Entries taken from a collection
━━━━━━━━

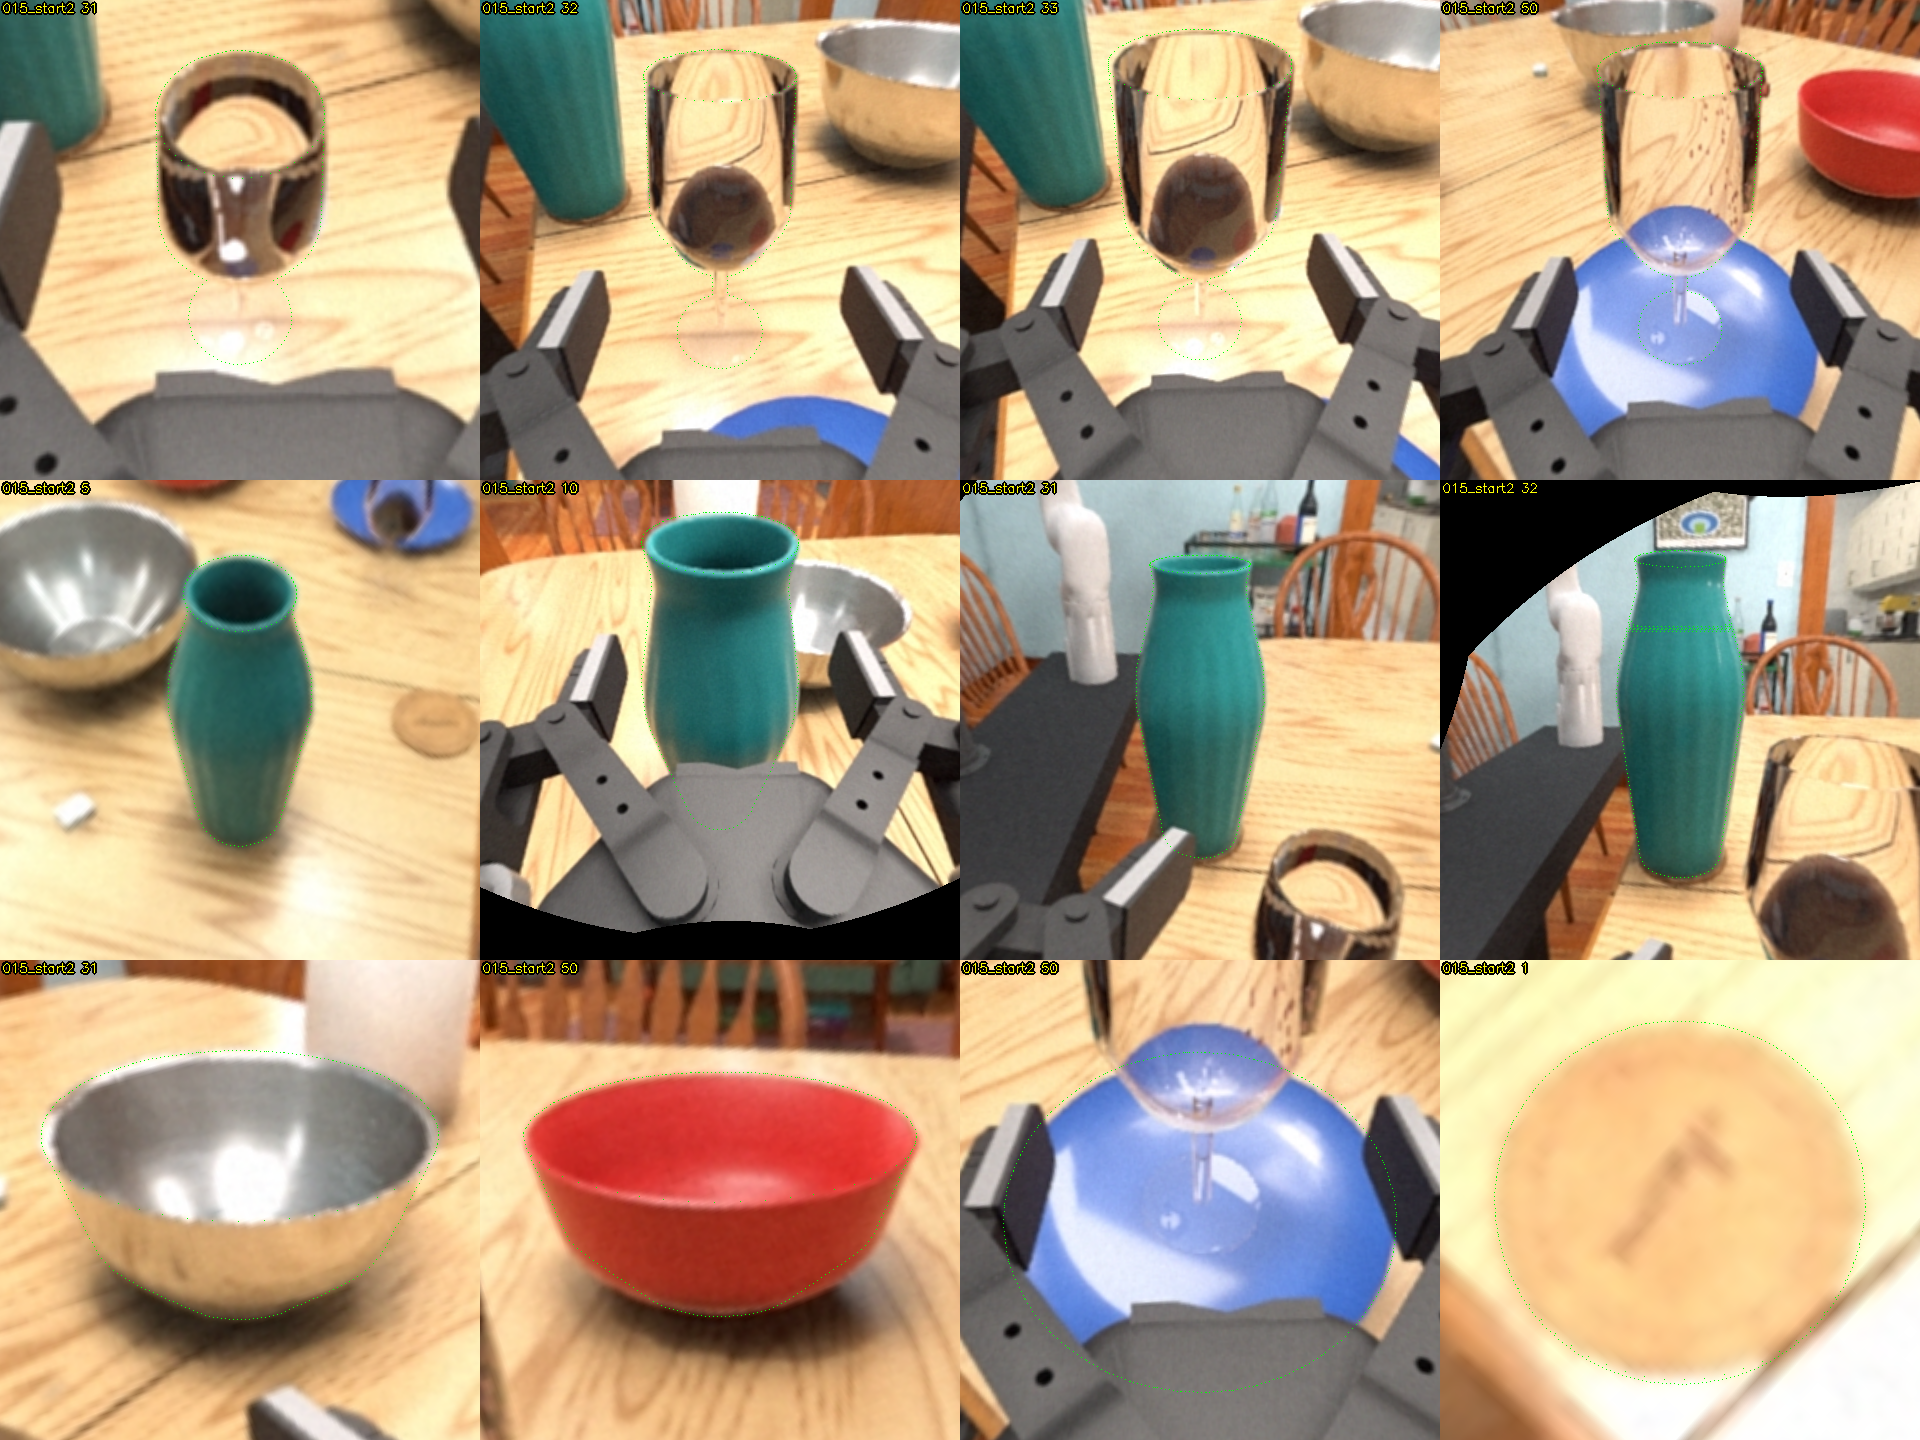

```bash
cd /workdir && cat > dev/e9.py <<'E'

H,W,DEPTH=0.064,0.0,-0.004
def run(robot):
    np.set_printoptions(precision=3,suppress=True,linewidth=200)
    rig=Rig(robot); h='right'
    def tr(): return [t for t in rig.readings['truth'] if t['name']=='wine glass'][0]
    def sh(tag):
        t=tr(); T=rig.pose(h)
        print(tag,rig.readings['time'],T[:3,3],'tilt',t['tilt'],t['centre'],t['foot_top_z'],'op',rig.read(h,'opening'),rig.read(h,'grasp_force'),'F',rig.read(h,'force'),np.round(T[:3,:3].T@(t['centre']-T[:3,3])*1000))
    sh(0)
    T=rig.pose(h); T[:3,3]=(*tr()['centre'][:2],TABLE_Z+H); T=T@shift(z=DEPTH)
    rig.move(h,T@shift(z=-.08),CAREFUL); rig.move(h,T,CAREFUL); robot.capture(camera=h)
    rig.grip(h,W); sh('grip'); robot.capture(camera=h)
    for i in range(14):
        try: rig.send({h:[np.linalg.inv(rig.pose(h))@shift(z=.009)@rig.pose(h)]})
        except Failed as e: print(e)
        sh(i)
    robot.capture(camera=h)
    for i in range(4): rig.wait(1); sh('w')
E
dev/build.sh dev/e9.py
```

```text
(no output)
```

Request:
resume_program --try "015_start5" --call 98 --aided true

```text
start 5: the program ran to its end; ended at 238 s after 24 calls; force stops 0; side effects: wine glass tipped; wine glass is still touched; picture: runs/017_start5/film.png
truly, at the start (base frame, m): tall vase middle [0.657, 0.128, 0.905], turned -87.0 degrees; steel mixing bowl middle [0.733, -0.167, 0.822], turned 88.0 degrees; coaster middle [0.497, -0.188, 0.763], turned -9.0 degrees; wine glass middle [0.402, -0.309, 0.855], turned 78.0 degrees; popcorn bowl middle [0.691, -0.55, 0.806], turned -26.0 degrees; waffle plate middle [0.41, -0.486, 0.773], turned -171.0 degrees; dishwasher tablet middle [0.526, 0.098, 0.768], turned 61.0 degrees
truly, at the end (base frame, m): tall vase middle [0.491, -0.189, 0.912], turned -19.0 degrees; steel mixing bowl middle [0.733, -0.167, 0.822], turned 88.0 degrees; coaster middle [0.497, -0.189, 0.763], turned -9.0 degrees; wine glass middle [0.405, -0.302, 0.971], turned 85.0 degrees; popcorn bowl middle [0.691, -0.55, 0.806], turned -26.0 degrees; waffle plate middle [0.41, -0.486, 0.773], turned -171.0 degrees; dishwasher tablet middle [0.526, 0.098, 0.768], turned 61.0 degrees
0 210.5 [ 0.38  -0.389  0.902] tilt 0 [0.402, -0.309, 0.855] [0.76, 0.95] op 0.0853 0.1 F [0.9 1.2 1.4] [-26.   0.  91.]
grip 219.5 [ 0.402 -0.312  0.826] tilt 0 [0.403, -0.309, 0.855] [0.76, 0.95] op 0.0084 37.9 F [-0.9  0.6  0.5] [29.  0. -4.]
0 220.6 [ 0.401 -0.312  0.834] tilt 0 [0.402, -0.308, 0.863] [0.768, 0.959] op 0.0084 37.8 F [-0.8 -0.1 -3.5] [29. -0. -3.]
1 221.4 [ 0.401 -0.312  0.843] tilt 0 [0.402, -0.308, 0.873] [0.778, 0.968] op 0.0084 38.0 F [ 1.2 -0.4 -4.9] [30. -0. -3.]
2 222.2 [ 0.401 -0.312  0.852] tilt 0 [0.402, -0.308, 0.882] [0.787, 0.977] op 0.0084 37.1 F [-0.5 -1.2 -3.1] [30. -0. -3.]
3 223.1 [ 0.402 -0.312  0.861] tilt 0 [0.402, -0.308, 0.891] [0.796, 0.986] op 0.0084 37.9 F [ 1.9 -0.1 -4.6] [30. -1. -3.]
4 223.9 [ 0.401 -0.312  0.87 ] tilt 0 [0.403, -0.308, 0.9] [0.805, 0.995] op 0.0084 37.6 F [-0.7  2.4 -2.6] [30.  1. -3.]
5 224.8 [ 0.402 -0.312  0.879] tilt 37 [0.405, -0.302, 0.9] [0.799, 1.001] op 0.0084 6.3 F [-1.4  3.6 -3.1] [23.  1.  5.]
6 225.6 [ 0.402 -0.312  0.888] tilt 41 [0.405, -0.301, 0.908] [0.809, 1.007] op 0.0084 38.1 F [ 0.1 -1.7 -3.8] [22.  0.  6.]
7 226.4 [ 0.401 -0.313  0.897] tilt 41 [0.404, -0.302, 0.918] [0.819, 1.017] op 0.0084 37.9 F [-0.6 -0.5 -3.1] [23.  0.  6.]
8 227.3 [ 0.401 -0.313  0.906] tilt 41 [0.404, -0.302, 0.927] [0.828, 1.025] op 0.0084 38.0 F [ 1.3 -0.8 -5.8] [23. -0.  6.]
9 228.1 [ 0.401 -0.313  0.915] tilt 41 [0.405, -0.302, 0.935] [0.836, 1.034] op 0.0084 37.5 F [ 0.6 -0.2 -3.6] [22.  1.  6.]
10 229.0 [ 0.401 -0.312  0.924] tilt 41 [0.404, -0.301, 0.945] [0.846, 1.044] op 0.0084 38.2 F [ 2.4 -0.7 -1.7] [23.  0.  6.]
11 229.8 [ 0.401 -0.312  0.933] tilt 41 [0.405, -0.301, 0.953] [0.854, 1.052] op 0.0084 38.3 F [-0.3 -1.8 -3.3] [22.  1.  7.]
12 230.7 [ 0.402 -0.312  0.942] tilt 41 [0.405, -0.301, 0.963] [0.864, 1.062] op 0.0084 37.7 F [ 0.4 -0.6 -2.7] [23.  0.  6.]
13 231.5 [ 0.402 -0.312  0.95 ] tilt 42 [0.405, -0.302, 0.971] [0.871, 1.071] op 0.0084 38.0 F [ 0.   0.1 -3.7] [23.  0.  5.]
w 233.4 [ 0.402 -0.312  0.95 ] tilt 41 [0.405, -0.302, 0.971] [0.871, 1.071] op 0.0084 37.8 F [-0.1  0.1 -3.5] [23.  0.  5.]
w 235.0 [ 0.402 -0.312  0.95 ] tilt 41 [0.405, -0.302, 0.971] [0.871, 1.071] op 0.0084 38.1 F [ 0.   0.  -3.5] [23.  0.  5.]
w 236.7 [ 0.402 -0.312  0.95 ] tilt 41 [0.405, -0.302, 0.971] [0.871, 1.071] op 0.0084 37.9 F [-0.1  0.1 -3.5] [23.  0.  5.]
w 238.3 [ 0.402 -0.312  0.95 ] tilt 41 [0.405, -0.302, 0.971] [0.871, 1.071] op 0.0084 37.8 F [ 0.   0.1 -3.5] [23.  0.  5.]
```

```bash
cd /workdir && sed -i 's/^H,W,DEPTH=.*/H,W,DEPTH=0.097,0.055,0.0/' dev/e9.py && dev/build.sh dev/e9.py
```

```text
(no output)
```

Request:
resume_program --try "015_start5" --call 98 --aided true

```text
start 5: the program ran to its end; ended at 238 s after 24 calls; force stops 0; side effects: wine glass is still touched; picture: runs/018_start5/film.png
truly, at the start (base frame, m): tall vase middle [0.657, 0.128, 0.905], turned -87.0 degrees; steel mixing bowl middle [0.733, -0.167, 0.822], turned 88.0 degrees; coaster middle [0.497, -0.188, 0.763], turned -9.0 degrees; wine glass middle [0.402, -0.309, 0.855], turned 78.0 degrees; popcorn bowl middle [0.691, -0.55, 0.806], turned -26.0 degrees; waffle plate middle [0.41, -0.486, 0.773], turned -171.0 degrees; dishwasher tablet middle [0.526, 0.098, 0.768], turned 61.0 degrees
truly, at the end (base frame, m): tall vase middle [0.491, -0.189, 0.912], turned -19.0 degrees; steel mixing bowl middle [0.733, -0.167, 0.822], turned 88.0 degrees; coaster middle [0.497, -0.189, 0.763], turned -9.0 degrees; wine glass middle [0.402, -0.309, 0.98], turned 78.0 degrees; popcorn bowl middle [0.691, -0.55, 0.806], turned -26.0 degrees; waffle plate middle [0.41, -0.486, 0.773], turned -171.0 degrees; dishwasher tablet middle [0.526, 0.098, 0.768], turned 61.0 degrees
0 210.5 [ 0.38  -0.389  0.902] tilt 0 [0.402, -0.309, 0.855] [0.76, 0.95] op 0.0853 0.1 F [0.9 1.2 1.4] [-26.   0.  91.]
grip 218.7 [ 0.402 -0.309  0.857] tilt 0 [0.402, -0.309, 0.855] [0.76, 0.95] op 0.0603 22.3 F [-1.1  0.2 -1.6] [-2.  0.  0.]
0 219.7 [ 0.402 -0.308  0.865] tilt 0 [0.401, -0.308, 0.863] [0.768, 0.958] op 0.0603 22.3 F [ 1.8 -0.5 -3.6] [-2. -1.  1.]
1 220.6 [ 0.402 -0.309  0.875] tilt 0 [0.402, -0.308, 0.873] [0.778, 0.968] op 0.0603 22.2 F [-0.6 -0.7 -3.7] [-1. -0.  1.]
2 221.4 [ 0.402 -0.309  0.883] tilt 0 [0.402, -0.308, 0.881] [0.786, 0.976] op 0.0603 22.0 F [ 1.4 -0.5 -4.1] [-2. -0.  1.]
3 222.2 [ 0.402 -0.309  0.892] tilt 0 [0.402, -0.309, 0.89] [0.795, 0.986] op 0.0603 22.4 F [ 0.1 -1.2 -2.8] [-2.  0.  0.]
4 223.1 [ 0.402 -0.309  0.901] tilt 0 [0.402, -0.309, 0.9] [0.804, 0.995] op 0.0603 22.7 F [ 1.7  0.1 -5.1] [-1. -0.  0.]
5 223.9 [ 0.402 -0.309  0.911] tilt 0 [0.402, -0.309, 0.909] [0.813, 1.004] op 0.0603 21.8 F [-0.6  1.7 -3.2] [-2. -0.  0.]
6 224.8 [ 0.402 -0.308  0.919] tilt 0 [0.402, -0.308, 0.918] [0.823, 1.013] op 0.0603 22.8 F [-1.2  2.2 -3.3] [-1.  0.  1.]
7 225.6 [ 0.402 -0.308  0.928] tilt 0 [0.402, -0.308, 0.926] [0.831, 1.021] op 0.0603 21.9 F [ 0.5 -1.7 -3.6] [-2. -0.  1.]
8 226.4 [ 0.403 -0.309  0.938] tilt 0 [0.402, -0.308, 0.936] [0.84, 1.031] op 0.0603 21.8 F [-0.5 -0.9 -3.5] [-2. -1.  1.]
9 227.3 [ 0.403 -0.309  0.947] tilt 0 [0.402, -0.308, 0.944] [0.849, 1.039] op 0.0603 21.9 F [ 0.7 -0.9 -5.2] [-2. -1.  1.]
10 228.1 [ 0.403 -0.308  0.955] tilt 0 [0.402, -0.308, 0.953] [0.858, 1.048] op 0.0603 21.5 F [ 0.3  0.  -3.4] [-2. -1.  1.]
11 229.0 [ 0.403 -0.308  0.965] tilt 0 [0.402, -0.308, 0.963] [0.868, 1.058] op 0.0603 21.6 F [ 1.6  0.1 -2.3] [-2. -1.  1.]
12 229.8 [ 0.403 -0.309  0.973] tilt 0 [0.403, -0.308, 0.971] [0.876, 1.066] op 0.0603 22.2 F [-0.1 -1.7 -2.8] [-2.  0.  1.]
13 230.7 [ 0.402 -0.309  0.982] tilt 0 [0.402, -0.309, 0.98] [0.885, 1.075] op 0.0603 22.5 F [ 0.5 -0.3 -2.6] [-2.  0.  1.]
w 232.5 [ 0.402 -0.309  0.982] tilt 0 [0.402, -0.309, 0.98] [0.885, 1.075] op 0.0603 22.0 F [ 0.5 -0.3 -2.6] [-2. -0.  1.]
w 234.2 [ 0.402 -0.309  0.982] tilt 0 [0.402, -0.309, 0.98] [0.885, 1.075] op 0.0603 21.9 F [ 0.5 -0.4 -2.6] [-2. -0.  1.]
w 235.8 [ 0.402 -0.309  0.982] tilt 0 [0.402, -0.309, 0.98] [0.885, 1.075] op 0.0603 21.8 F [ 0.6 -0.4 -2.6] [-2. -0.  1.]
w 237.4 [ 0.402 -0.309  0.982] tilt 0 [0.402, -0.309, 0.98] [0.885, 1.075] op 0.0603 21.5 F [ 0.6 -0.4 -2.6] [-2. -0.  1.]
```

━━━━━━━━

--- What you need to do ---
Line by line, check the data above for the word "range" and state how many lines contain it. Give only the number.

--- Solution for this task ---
2